Gottfried Hattinger, der künstlerische Leiter des Kulturregion-Projekts, hatte den 1965 in Düsseldorf geborenen Installationskünstler im vergangenen Jahr gefragt, ob er sich an dem Festival beteiligen wolle. „Dann sag mir eine Stadt“, war die Antwort Schlichtings. So kamen Backnang und Martin Schick, Leiter der Galerie der Stadt Backnang, ins Spiel. „Martin hat mich zwei Tage durch Backnang geführt. Ich bin bei der Brache hängen geblieben“, sagt Schlichting, der für seine ortsbezogenen Installationen bekannt ist. Beispielsweise hat er 2015 für das „Festival der Regionen“ im österreichischen Ebensee am Traunsee einen Treppenaufgang eingehaust, so entstand das „Stiegenmuseum“. Denn die Treppe führt von der Unterführung zwischen See und Ortszentrum auf eine Verkehrsinsel und ist zur Funktionslosigkeit verdammt. Dank Schlichting erhielt der Unort zumindest während der temporären Kultureinrichtung einen Sinn.

Die Industriebrache in der Oberen Walke in Backnang könnte man ebenfalls als Unort bezeichnen, eine Art Transitraum zwischen einmal da gewesener und zukünftiger Bebauung. Dirk Schlichting wertet diesen Raum mit seiner Fantasie auf, die durch eine perfekte Illusion mit der Vorstellungskraft der Betrachter einen Pakt schließt. Es ist ein Spiel zwischen Realität und Fiktion auf verschiedenen Plattformen.

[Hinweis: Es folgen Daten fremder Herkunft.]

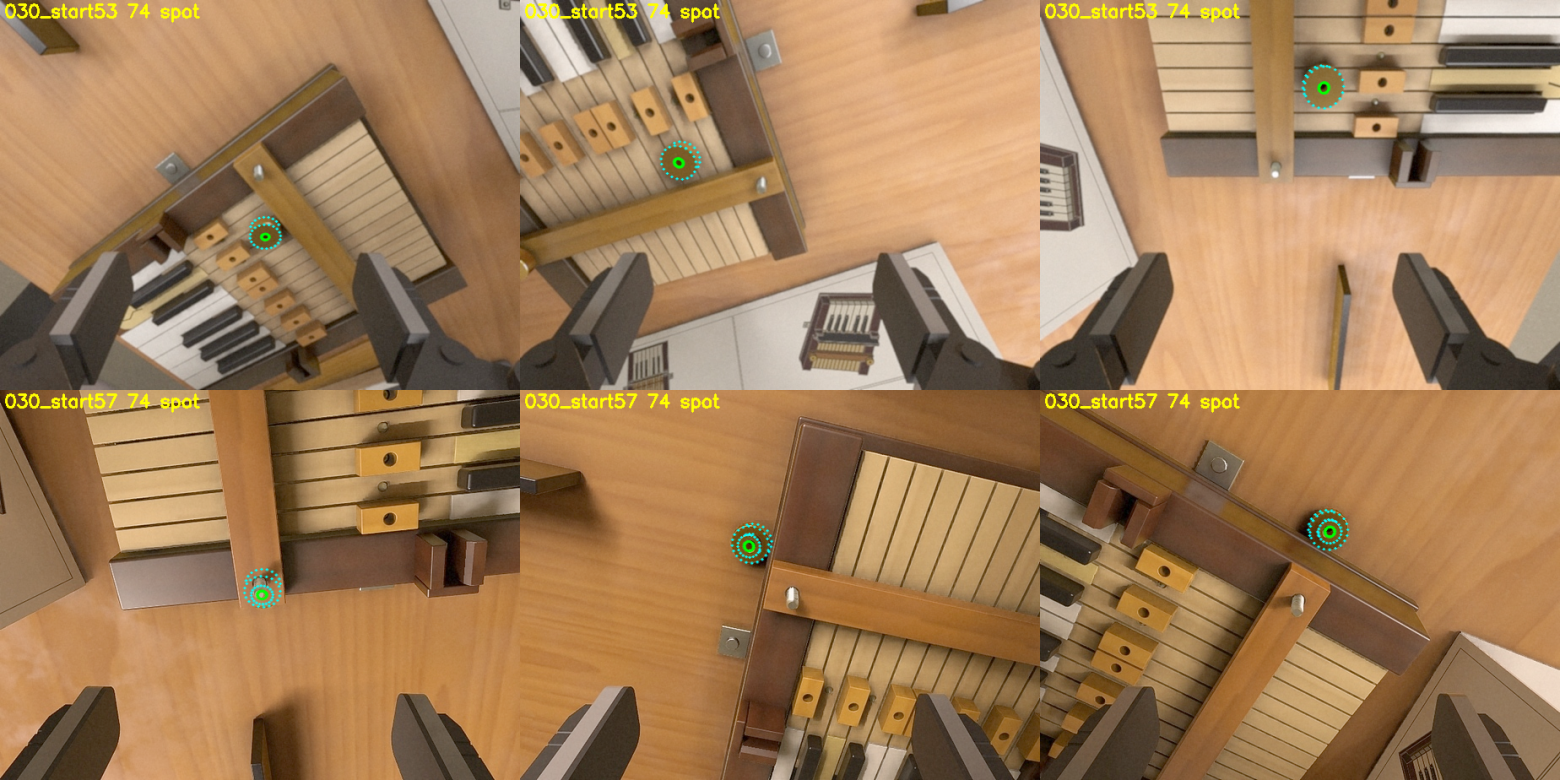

Zunächst ist da das hermetisch abgeriegelte Gebäude, das ein Schutzbunker sein könnte. Oder soll die Installation eine Forschungsstation auf einer Insel mitten im Eismeer symbolisieren – wobei die Folien auf der Industriebrache für die Meeresgewässer am Nord- oder Südpol der Erde stehen könnten? Auf jeden Fall handelt es sich um einen für eine gewisse Zeit geschaffenen Ort irgendwo in der Ödnis. Und so wird es auch bleiben. Besucher sind unerwünscht, das Gelände ist eingezäunt. Näher als 100 bis 150 Meter kommt niemand an das Bauwerk heran. Wer aber wissen will, was da hinter verschlossenen Türen mitten auf der Brache passiert, kann das an einem Aussichtspunkt an der Gartenstraße angebrachte Fernrohr benutzen und auf Beobachtungsstation gehen. Denn einiges deutet darauf hin, dass sich hinter den dicken Mauern wie auch immer Leben abspielt. An dem Bauwerk sind beispielsweise Entlüftungsklappen angebracht, die sich bewegen. Auf dem Dach befindet sich eine Satellitenschüssel. Und vorne an der Eingangstür gibt es ein kleines Signallicht. Doch wird man dadurch gescheiter oder wird es eine vergebliche Annäherung bleiben?

Mit diesen Fragen lässt der Künstler die Rezipienten aber nicht alleine. Wer angefixt wurde durch die zunächst unergründliche Situation, der sei auf den YouTube-Kanal station-p von Dirk Schlichting verwiesen. Dort gibt es im Festivalzeitraum täglich zwischen 19.20 und 19.30 Uhr einen Livestream. Schon jetzt bekommt man auf dem Kanal durch einen gezeichneten Grundriss eine Ahnung vom Innenleben des Schutzbunkers mit Brauchwassertank, Ventilationsaggregat, Koch- und Schlafstelle bis hin zum Heimtrainer, der für die Stromerzeugung herhalten muss.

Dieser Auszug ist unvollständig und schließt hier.